REPUBLIKA.CO.ID, JAKARTA -- Otoritas Jasa Keuangan (OJK) sedang menyusun Rancangan Peraturan OJK (RPOJK) Fintech Peer to Peer (P2P) Lending atau Layanan Pendanaan Bersama Berbasis Teknologi Informasi (LPBBTI) tentang batas atas pendanaan produktif.
"Saat ini OJK sedang menyusun RPOJK LPBBTI yang merupakan amanat dari Undang-Undang tentang Pengembangan dan Penguatan Sektor Keuangan," kata Kepala Eksekutif Pengawas Lembaga Pembiayaan, Perusahaan Modal Ventura, Lembaga Keuangan Mikro dan Lembaga Jasa Keuangan Lainnya (PVML) OJK Agusman, di Jakarta, Rabu (3/4/2024).
Agusman menuturkan salah satu substansi pengaturan yang mengalami perubahan adalah batas atas pendanaan produktif yang saat ini dapat dilakukan sampai dengan Rp 2 miliar.

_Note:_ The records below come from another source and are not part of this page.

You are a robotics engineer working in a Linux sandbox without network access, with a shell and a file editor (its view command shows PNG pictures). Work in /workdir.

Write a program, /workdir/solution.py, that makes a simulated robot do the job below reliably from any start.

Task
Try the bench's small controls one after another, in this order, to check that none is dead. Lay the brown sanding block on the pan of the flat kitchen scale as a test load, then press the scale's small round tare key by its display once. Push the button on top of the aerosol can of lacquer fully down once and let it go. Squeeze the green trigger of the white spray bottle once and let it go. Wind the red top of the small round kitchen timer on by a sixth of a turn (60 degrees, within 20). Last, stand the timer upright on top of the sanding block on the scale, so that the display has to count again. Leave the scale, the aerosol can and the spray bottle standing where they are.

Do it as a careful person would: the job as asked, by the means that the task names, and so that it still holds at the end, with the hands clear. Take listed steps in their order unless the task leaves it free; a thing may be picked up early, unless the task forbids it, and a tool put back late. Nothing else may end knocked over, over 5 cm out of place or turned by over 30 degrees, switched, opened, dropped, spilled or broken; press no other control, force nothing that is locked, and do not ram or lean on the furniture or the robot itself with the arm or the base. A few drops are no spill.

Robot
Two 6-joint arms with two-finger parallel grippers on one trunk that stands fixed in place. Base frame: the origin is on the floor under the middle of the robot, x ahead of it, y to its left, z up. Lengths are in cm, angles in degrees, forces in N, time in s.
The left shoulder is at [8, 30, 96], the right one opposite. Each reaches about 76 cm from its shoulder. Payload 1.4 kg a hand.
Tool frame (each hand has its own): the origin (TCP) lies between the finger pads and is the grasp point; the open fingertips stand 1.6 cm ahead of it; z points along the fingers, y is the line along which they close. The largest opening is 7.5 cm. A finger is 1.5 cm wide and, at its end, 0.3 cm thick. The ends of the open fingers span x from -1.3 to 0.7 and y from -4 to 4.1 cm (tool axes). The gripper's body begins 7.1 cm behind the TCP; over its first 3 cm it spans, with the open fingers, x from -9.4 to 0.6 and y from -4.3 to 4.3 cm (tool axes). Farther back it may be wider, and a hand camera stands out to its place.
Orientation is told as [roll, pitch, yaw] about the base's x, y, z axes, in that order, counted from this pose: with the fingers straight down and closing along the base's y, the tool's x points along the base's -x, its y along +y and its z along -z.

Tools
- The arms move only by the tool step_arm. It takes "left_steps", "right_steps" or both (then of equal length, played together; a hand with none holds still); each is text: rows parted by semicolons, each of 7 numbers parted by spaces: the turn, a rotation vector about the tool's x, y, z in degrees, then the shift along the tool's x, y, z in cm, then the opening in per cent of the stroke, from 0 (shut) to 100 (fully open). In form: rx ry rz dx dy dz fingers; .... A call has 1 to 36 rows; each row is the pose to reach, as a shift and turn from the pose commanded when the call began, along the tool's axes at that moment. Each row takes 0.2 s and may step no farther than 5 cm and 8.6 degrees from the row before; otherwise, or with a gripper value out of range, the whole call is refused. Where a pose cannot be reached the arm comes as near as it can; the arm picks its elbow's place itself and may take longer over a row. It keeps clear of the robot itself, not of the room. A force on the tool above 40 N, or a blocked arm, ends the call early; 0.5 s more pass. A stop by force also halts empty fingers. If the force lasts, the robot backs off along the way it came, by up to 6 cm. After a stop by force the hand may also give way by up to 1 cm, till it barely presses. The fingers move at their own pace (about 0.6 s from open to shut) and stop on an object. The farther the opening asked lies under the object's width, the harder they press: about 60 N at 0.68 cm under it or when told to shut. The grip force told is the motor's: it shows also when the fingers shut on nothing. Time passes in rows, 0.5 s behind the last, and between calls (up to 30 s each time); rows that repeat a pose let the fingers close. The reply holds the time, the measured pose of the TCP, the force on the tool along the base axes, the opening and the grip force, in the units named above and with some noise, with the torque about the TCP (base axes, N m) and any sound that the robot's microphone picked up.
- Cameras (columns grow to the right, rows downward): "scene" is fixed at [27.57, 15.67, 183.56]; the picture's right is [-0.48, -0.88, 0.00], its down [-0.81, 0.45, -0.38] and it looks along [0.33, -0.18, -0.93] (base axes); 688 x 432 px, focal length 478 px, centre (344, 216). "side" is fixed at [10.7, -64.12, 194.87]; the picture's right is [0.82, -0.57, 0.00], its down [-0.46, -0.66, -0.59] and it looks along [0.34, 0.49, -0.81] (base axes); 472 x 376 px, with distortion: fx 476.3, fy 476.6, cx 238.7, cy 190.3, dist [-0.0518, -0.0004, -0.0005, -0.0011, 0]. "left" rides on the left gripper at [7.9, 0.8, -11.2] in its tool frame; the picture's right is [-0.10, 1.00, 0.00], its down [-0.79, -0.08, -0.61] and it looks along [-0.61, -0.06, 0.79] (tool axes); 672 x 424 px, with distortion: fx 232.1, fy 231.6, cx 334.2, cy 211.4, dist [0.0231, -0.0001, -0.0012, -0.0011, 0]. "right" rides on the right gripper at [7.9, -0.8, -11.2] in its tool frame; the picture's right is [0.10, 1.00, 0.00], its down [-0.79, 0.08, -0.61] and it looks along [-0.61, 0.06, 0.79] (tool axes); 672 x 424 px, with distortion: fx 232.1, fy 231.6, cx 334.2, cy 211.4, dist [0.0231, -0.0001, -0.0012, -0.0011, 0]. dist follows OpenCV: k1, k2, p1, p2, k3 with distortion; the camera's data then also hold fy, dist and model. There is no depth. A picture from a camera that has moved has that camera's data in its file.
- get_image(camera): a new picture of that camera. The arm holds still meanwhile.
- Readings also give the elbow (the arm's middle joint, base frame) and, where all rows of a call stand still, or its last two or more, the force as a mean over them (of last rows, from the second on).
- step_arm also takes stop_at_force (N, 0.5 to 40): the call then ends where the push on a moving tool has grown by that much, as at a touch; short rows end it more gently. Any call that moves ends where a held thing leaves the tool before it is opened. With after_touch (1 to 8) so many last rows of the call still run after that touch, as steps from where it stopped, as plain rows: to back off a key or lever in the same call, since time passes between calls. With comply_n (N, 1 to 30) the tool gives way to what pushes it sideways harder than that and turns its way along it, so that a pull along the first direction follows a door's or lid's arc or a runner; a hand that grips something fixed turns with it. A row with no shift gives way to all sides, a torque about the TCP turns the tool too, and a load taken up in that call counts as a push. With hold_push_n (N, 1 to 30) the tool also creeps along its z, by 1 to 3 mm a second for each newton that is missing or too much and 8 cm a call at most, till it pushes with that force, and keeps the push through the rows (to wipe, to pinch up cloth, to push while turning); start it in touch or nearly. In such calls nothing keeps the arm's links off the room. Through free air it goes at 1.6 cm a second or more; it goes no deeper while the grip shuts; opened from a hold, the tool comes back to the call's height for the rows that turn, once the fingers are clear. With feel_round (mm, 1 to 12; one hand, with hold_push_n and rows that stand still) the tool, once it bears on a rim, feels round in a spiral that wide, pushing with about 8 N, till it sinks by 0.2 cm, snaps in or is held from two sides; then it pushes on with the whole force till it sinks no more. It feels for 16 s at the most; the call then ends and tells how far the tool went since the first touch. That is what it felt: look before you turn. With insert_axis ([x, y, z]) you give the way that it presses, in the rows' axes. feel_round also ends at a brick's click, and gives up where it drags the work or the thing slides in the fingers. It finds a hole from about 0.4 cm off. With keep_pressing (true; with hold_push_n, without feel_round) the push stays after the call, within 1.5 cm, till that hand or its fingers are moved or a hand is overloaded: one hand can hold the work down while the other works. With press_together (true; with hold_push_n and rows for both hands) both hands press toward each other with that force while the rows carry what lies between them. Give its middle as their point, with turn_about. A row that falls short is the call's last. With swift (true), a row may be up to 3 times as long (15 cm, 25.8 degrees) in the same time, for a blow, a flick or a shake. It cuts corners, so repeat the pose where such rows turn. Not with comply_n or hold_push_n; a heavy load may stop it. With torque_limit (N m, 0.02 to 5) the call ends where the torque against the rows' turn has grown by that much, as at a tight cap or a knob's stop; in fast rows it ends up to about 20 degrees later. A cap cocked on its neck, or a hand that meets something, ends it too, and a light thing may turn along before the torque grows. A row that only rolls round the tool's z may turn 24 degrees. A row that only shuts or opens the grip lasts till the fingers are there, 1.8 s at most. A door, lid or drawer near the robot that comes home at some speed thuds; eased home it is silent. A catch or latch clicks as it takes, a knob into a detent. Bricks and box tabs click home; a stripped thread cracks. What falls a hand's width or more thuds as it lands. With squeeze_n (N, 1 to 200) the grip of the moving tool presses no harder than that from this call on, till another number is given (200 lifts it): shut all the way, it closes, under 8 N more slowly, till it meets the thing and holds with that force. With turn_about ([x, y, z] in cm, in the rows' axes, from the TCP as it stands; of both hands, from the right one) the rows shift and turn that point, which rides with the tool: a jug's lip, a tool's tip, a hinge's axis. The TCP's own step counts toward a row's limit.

Kenaikan batas atas tersebut sedang dilakukan kajian, agar dimungkinkan untuk LPBBTI yang memiliki TWP90 maksimal 5 persen dalam kurun waktu enam bulan terakhir dan tidak sedang dalam pengenaan sanksi pembatasan kegiatan usaha dari OJK. TWP90 adalah ukuran tingkat wanprestasi atau kelalaian penyelesaian kewajiban yang tertera dalam perjanjian pendanaan di atas 90 hari sejak tanggal jatuh tempo.
Pada lain sisi, OJK masih mengkaji opsi pencabutan moratorium pemberian izin usaha penyelenggara LPBBTI khusus sektor produktif dan usaha mikro, kecil, dan menengah (UMKM), antara lain dengan mempertimbangkan sejumlah hal, yakni kepentingan publik, yaitu berupa kebutuhan masyarakat terhadap layanan LPBBTI.
Pertimbangan itu, juga termasuk potensi pertumbuhan penyelenggara LPBBTI existing, agar dapat tumbuh secara optimal, dan atau persaingan usaha yang sehat dan tidak melawan hukum.
Untuk fintech P2P lending, pertumbuhan outstanding pembiayaan pada Februari 2024 terus melanjutkan peningkatan menjadi 21,98 persen secara year on year (yoy), dengan nominal sebesar Rp61,10 triliun. Tingkat risiko kredit macet secara agregat (TWP90) dalam kondisi terjaga di posisi 2,95 persen.